The current code stops reading and callbacks once the high watermark
has been reached. Once you start draining the input buffer, reading
continues. I can see that there is a case where one might reach the
high watermark is one go and never notify the user. That seems
problematic to me, but is easy to fix.
Niels.
On 4/8/07, Scott Kevill <[EMAIL PROTECTED]> wrote:
I've just started working with libevent as of v1.3b, and it appears
to still have a bug with high watermarks for bufferevents. Chris
Maxwell discovered and mentioned this on the list just over a year ago:
http://monkeymail.org/archives/libevent-users/2006-February/
000101.html
His solution had not been implemented in any subsequent releases of
libevent, and the bug remains.
Although his solution (removing the return in the high-watermark
check) does work in preventing lost callbacks, I don't think it is
the best solution (something he also wondered). The callback can
still be called with more data buffered than the highwater mark.

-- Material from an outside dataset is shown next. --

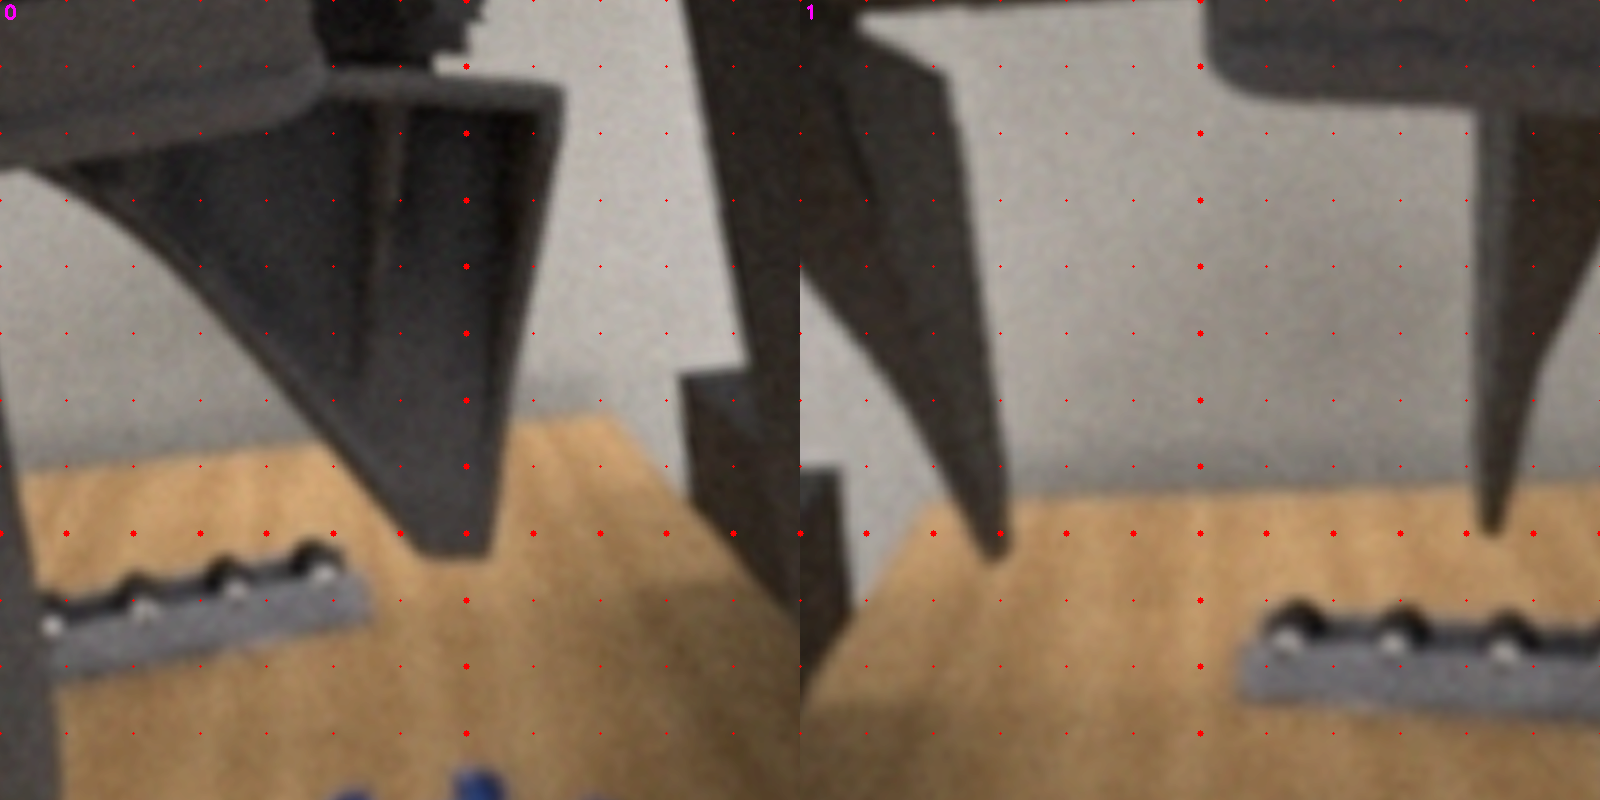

Exactly how much more depends on the arbitrary decisions made in
evbuffer_read.
The simple change I made to fix the problem was changing:
if (bufev->wm_read.high != 0)
howmuch = bufev->wm_read.high;
to:
if (bufev->wm_read.high != 0)
howmuch = bufev->wm_read.high - EVBUFFER_LENGTH(bufev->input);
The original problem was that it was using the high watermark as the
max *additional* bytes to read, instead of the max *total* bytes post-
read.
It might depend on your idea of what the high watermark behaviour
should be (it's not really documented), but to me this makes more
sense as the caller decides how much buffering should be done.
While the above change works for my needs, it's not complete either,
as there are situations where howmuch will go zero or negative. (eg.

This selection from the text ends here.